Ancora oggi, un terzo delle donne anziane nei nostri Paesi non ha diritto alla pensione e anche coloro che ne dispongono si vedono riconoscere in media il 39% in meno rispetto all'ammontare di quelle maschili. Identica sproporzione per le donne in merito alla percentuale di laureate: il 60%, rispetto al mero 33% che ritroviamo in ruoli dirigenziali e comunque con circa il 16% di retribuzione in meno rispetto agli stipendi dei colleghi uomini. Purtroppo stereotipi e discriminazioni sono ancora pericolosamente perduranti nella nostra società: ma si tratta di tristi, ultimi strascichi di meccanismi disdicevoli e sbagliati che non possiamo più tollerare.

L'Europa, garante dei diritti umani, adotti ogni metodo in suo possesso per sostenere la promozione della partecipazione femminile al mercato del lavoro garantendo parità di opportunità e trattamento con un reale rispetto della Direttiva 2006/54/CE tuttora non applicata in 26 Paesi. Uno studio OCSE del 2012 rivela che il PIL UE potrebbe crescere del 12% grazie ad una paritaria partecipazione femminile al mondo del lavoro: questo significa che un mercato inclusivo, aperto, paritario ed integrato significherebbe per tutti noi crescita e lotta all'esclusione sociale.

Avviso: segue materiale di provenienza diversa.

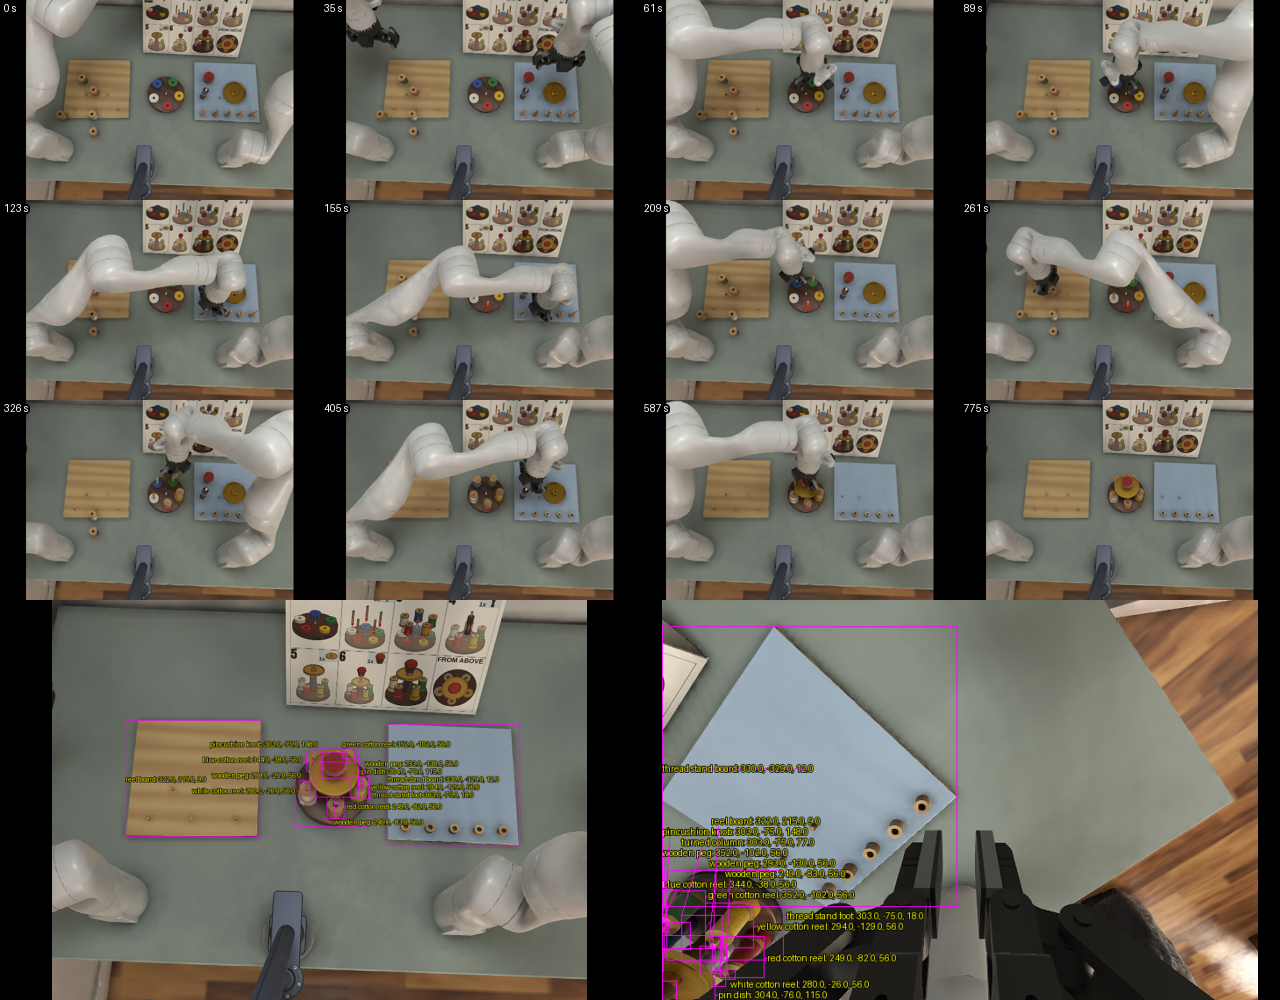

L'Europa rafforzi le politiche sociali e fiscali per tutelare le fragilità delle donne anziane, delle mamme sole, delle vittime di abusi, delle lavoratrici che hanno difficile accesso ai servizi minimi o che non si vedono riconoscere il diritto alla maternità e andando troppo spesso incontro al precariato, alla disoccupazione o alla triste scelta tra la maternità e la possibilità di continuare a vivere dignitosamente. L'Europa sia davvero la casa garante della dignità e dell'uguaglianza umana.